Ren — the true name, conferred at birth and inscribed everywhere the deceased wishes their existence to persist. To know a being's true name is to have power over them; the famous Isis-and-Re myth turns on Isis tricking Re into revealing his ren. Conversely, to erase a name (damnatio memoriae) is to destroy a component of the person — which is why pharaohs of disfavoured dynasties are systematically chiselled out of monuments.

What is Sheut (šwt)?

Sheut — the shadow, considered a real component of the person rather than a mere optical phenomenon. The shadow is bound up with sexual potency and with protection: spells in the Book of the Dead concern the soul's right to its own shadow, and gods are sometimes depicted as 'shadows' (e.g. the shadow of Re).
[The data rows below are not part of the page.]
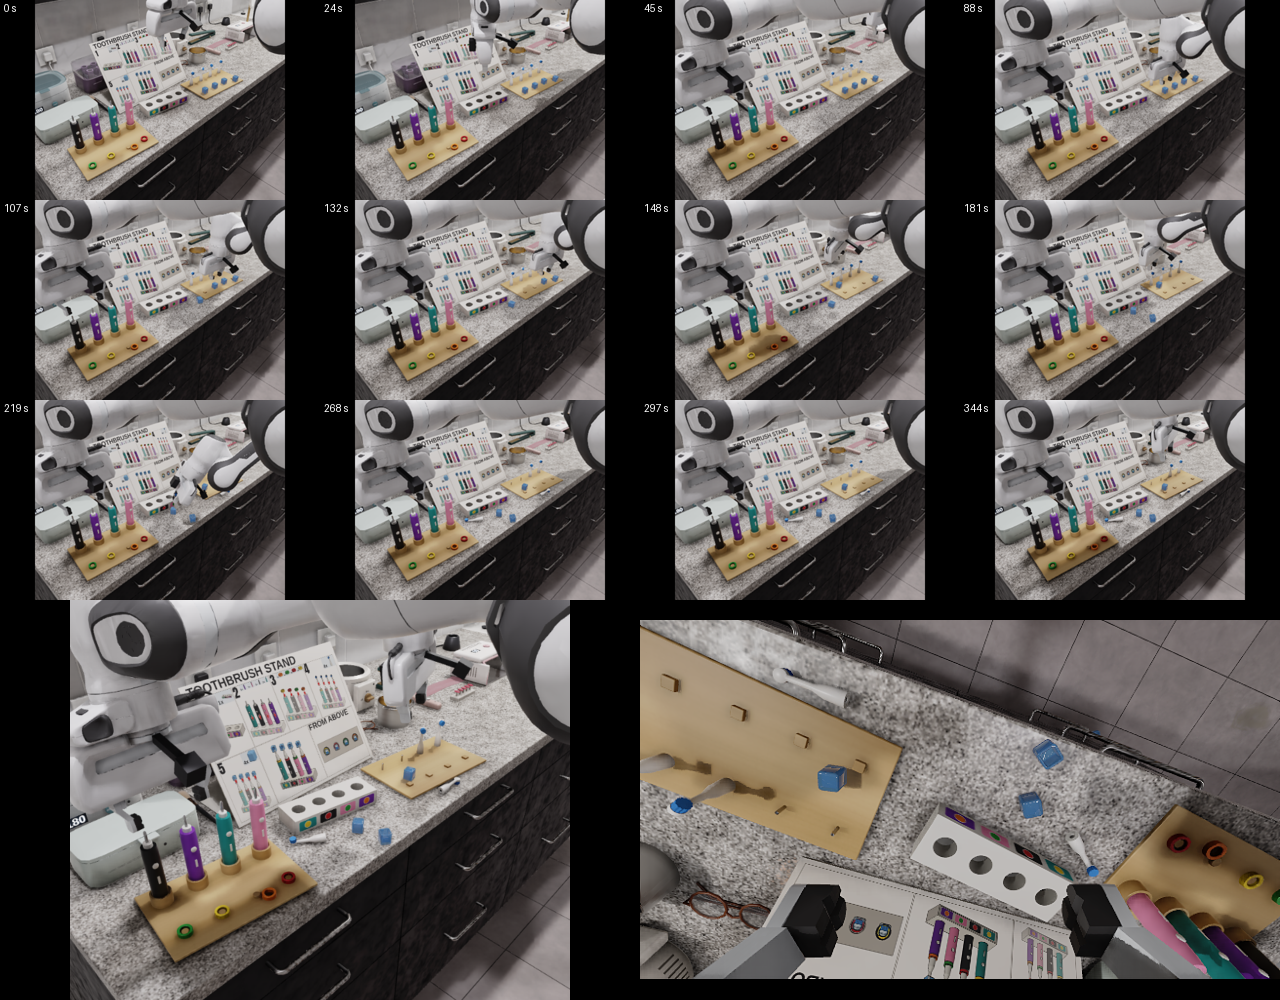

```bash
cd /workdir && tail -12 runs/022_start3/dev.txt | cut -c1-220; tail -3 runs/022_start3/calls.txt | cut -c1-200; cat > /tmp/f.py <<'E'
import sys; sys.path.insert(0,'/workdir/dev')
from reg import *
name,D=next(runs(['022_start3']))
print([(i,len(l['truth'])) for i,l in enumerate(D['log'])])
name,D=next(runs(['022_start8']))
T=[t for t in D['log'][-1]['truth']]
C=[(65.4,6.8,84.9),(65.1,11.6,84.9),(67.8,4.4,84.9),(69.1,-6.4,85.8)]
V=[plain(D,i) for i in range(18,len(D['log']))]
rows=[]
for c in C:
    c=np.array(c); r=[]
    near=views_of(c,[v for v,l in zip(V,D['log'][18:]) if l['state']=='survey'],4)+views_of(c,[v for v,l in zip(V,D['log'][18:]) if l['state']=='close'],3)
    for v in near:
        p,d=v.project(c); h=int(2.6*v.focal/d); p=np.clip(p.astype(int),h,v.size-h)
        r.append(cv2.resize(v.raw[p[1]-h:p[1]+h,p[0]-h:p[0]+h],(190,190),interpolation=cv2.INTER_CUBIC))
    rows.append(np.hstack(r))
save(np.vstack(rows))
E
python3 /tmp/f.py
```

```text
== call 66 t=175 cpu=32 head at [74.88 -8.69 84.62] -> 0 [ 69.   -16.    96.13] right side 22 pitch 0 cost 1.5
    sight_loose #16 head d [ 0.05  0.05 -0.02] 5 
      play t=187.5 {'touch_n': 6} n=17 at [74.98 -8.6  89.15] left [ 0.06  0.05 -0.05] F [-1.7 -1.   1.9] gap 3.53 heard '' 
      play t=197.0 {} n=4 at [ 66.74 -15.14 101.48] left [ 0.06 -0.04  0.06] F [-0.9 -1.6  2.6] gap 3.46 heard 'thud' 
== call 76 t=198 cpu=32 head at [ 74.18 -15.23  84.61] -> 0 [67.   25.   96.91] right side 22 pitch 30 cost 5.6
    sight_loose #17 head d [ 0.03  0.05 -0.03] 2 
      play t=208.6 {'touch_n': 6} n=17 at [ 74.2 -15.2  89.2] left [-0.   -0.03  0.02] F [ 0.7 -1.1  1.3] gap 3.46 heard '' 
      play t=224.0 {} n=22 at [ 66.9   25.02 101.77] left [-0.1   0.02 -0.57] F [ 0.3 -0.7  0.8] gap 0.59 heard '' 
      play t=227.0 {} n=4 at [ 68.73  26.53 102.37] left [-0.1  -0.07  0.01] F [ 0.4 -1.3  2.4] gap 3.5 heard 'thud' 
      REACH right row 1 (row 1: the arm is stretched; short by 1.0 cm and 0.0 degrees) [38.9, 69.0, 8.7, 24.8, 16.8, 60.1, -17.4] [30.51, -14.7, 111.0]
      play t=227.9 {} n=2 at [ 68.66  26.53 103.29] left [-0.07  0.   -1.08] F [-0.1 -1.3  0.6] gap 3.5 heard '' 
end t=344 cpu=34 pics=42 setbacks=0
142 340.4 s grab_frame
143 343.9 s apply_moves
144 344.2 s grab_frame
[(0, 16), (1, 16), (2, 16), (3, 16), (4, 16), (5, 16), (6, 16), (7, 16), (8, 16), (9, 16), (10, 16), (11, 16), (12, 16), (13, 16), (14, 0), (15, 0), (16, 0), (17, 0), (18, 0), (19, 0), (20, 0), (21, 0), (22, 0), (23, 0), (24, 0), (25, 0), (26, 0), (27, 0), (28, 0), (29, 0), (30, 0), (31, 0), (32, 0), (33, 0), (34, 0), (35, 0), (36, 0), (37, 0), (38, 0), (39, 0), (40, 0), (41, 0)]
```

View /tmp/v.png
To strip the deceased of his shadow is to weaken him.

What is Ib (jb)?

Ib — the heart, considered the seat of intellect, will, and moral character; the source of speech, and the organ that will be weighed against the feather of Maʿat in the judgement hall of Osiris. It is the only internal organ retained inside the body during mummification (the brain was discarded; lungs, liver, stomach and intestines went into canopic jars; the heart stayed in place). Spell 30B of the Book of the Dead is addressed directly to the ib, asking it not to rise up against its owner at the weighing: 'O my heart of my mother, O my heart of my different forms — do not stand against me as a witness in the presence of the Lord of Things.'

What is Sahu (sꜣḥ)?

Sahu — the spiritualised body that comes into being once the deceased is justified before Osiris. It is the form in which the deceased moves through the realms of the dead and meets the gods face to face. Where khat is the corruptible body, sahu is its incorruptible counterpart, available only after successful judgement. Budge translates sahu as 'spiritual body' and connects it explicitly to the New Testament's σῶμα πνευματικόν of 1 Corinthians 15:44; this is a Victorian comparison, not an attested ancient identification, but the morphological parallel is real.

What is Sekhem (sḫm)?

Sekhem — the personal power or luminous force of the justified deceased. The word covers a range from royal authority to divine efficacy; as a soul-component it is the radiant capacity that distinguishes an akh from a mere shade. It is closely associated with the goddess Sekhmet (whose name is the feminine form of the same root) and with the lion-headed image of overwhelming, focused force. Budge counts sekhem among the soul components of the deceased; Allen and most contemporary Egyptologists regard it as a divine attribute that the akh acquires rather than a separate component, which is why some modern lists make this the 'ninth' part and others omit it.